The default MEMORY.md includes:

  • Agent identity (name, email, owner)
  • Email response instructions
  • Available tools and skills
  • Persistent storage layout
  • Behavior rules

Ask your agent to edit its memory:

“Add to your memory that I prefer concise responses”

Or:

“Show me your MEMORY.md file”

Then tell it what to change.

Agent preferences like model selection are stored in /data/config.json:

{
"model": "sonnet"
}

The default model is Sonnet. Change it with /model haiku or /model sonnet, or just ask your agent to switch.

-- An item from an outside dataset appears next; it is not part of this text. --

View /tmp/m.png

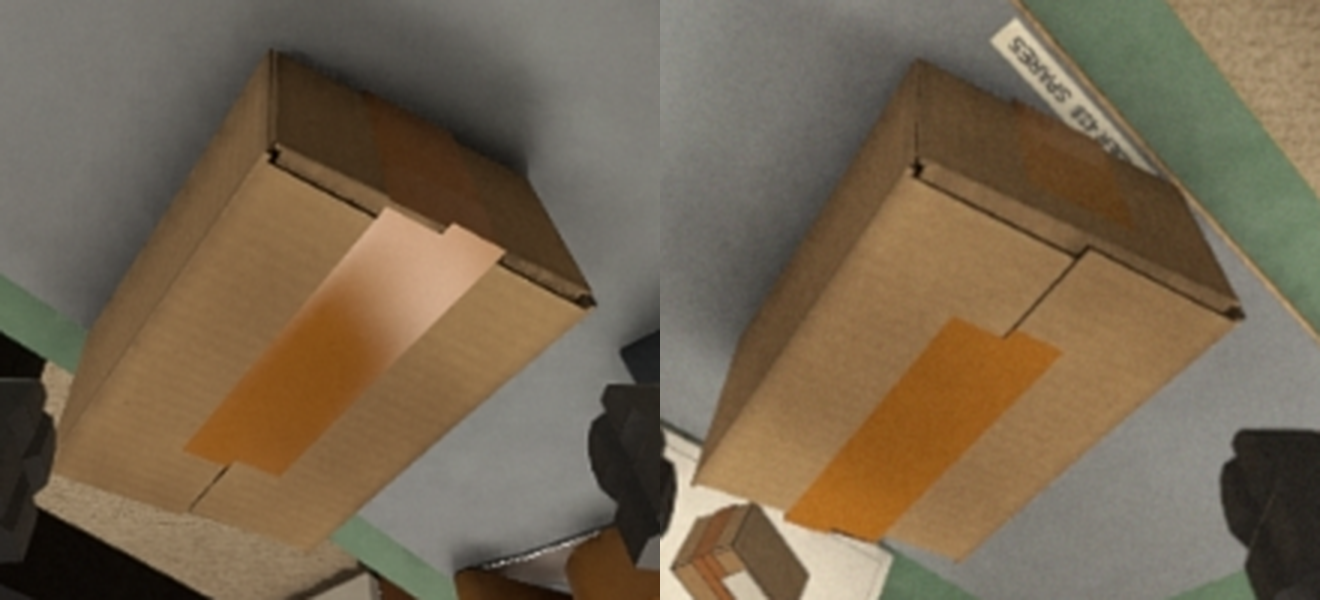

All channels (Email, Telegram, Slack, Web Chat) share the same:

  • MEMORY.md — Persistent memory
  • Storage/data directory

Each channel has its own session, but they all read from the same MEMORY.md. Start a task on email, check progress on Telegram — your agent remembers everything.

When your session gets large, use /compact to reduce token usage:

  1. The agent summarizes the conversation history
  2. Old messages are replaced with the summary
  3. Recent messages are preserved
  4. You continue with full context of what happened
/compact focus on the code changes we discussed

Tells the agent what to prioritize in the summary.

Your data is yours:

  1. View anytime — Ask your agent to show files
  2. Self-host — The agent runtime (crawdad) is open source

We don’t lock you in.

  • Persistent preferences
  • Project context that spans sessions
  • Standing instructions
  • Important information to always remember
  • Active conversations
  • Work in progress
  • Temporary context

Don’t dump everything in MEMORY.md. It’s read every turn, so keep it concise and relevant.